Fred Cochran

Fred Cochran was born in Marceline, Missouri, June 22, 1924. He is the son of Mr. and Mrs. James S. Cochran. He went to school here and graduated with the class of 1943. While in high school, he studied art under Neva Lamb and after that took his formal art training during the years immediately following the World War II at the Kansas City Art Institute where in his own words: “All studies of the artist’s craft were embraced – all philosophy concerning the artist’s purpose was rejected.”

This past summer, Fred was one of four contemporary artists exhibiting in a special show at the Parrish Art Museum, Southampton, N.Y., where his work created considerable interest. He has also shown in the Joslyn Museum at Omaha, at Nebraska University, and in the Midwest Regional Show at Kansas City. He has executed murals and paintings for churches and institutions, and is represented in prominent private collections.

“Twenty years of work and study have brought Fred Cochran – still a young man of 38 – to the threshold of a new direction in art ..new for those who are seeing his work for the first time, but for the artist it is a course he follows with the deft sureness of a man who knows where he is going.
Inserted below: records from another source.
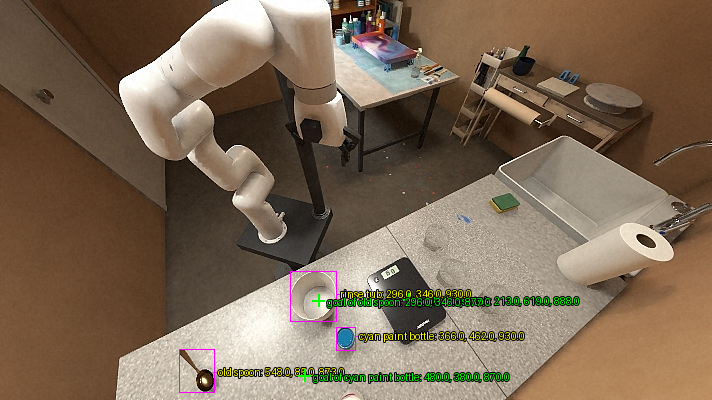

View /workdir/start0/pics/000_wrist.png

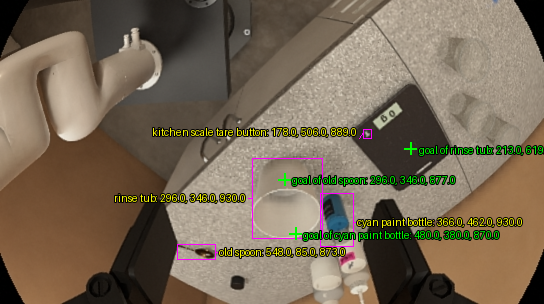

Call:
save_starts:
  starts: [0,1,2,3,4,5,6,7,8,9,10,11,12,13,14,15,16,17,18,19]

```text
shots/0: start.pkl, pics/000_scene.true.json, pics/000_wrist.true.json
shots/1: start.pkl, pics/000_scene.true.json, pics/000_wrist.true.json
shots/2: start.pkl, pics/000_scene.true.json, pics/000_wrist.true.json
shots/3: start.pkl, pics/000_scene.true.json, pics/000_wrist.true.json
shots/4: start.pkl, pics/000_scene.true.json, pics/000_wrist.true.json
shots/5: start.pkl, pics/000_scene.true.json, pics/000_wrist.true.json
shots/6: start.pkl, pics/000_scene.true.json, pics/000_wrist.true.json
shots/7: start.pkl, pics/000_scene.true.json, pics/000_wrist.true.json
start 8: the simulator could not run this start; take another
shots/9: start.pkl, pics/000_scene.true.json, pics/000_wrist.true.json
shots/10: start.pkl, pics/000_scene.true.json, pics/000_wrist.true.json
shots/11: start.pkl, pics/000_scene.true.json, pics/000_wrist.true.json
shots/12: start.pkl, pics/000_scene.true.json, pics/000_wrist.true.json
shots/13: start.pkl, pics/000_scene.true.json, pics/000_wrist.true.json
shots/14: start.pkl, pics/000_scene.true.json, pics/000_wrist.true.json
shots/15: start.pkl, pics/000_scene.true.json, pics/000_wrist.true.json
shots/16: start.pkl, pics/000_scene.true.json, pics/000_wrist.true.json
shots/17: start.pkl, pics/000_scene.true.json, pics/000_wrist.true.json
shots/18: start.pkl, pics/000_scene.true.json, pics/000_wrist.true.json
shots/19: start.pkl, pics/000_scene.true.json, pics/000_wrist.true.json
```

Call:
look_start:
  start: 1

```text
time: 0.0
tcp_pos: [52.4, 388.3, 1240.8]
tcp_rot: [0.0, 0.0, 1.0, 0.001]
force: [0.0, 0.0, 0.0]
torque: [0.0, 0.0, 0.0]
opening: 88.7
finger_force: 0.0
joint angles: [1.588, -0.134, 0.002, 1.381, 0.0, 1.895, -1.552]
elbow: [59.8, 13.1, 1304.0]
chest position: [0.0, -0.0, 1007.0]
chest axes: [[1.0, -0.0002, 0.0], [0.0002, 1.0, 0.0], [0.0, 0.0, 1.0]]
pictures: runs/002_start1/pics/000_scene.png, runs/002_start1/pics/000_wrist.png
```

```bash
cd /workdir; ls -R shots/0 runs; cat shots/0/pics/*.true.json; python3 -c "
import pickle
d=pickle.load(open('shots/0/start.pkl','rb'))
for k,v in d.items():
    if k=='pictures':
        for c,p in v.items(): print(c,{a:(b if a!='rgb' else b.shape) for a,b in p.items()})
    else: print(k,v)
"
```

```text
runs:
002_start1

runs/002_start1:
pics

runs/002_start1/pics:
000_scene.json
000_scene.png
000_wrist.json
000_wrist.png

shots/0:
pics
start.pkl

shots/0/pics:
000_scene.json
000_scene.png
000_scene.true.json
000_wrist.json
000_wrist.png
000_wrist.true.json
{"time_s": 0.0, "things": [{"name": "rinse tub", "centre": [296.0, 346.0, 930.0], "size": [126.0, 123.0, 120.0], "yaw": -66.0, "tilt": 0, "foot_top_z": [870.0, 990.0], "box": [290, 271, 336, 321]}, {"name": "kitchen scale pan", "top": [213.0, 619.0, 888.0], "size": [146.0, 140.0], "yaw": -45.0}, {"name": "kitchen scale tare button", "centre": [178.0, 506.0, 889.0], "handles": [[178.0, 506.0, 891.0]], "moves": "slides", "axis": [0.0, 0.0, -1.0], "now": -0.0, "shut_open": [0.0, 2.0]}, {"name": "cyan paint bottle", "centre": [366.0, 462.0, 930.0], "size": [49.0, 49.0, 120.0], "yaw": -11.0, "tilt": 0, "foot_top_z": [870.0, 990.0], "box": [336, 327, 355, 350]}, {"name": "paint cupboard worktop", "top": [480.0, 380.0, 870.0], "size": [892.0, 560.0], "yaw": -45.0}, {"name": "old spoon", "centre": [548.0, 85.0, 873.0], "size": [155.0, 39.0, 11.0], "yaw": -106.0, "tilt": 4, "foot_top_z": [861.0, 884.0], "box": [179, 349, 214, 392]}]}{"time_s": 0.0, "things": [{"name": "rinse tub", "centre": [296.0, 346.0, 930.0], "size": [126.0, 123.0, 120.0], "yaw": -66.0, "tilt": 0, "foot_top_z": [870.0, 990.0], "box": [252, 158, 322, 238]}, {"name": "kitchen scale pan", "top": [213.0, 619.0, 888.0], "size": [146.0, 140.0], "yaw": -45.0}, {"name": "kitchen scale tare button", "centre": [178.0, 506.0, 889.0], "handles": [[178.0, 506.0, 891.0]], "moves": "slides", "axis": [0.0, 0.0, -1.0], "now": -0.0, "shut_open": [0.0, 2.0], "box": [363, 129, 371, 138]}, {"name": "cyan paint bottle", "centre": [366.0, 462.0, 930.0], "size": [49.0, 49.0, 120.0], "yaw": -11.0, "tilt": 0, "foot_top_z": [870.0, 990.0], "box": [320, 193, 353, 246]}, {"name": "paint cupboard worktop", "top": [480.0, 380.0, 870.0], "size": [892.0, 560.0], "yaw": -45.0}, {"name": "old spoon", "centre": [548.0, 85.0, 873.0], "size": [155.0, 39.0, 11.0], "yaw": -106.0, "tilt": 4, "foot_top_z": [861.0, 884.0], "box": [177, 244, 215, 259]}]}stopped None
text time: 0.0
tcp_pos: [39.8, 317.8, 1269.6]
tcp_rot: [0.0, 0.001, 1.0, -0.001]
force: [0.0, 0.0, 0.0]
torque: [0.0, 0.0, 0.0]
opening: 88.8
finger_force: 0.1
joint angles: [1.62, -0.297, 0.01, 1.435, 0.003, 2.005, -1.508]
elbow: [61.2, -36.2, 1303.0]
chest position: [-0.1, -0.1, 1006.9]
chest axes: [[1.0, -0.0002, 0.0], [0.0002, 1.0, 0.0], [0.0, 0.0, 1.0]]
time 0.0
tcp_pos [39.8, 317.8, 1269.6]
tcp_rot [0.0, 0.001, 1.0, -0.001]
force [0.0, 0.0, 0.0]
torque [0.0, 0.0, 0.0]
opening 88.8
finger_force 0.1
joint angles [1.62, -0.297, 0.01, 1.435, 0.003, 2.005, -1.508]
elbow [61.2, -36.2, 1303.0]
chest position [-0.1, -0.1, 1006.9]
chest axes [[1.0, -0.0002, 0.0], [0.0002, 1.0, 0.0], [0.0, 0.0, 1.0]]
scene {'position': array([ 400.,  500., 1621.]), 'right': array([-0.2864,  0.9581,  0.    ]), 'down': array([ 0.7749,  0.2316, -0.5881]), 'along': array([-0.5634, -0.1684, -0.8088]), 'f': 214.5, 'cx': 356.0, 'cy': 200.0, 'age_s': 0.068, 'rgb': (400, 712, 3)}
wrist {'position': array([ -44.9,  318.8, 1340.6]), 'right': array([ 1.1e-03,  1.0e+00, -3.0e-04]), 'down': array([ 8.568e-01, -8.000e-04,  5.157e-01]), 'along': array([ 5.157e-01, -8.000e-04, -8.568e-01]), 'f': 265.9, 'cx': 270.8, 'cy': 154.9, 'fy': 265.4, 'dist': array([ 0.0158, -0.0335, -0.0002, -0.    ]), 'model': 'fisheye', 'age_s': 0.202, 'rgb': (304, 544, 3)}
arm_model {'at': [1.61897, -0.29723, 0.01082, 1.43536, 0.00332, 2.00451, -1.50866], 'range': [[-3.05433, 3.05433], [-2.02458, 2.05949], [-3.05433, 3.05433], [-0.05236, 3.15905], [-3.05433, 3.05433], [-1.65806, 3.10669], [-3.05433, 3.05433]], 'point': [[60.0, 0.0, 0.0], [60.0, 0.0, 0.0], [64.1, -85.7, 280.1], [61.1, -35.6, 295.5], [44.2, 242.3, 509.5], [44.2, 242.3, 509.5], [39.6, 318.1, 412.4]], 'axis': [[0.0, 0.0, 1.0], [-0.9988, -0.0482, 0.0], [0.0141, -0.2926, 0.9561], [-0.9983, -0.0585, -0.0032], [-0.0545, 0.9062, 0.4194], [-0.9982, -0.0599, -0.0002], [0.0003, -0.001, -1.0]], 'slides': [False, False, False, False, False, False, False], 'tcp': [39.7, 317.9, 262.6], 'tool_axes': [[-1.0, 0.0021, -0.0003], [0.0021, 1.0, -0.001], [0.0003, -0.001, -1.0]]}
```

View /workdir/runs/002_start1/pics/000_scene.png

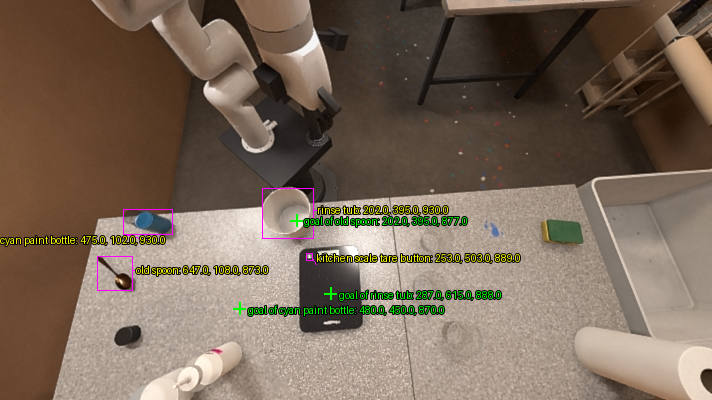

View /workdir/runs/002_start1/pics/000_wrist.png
Goya, El Greco, Rembrandt, Michaelangelo, Renoir, have certainly been his teachers, along with Blake and Daumier – yet he has taken all these venerable masters have had to give and has come forth with a power of communication that is uniquely his own,” stated Valentine Arbogast, Director of The Parrish Art Museum, Southampton, New York. George Andrews of the Southampton Gazette had this to say: “If the Impressionists had stepped from their immortality last Friday night, I believe they would have gone directly into the adjoining hall to praise the work of Fred Cochran whose paintings are on exhibit with those of Mafalda Davis, Chico Duncan, and Manuel de Miranda. The decision to include Cochran’s work adjacent to the impressionists was a master stroke. There is tenderness in his “First Born” that radiates impression. At times he uses a somewhat didactic hand, but there is skill and craftsmanship – and TALENT – throughout.”

Under the by-line of Prince Di Pad this commentator had this to say: “Fred Cochran is one of the most creative artists we’ve come across… among the living, anyway. Even in his less serious works, he is able to bring to his canvases, through deft lights and shadows, feelings of great tenderness and love… feelings of nostalgia, mood and movement. Fred Cochran is an important painter. He may well become one of the most important painters of our time.”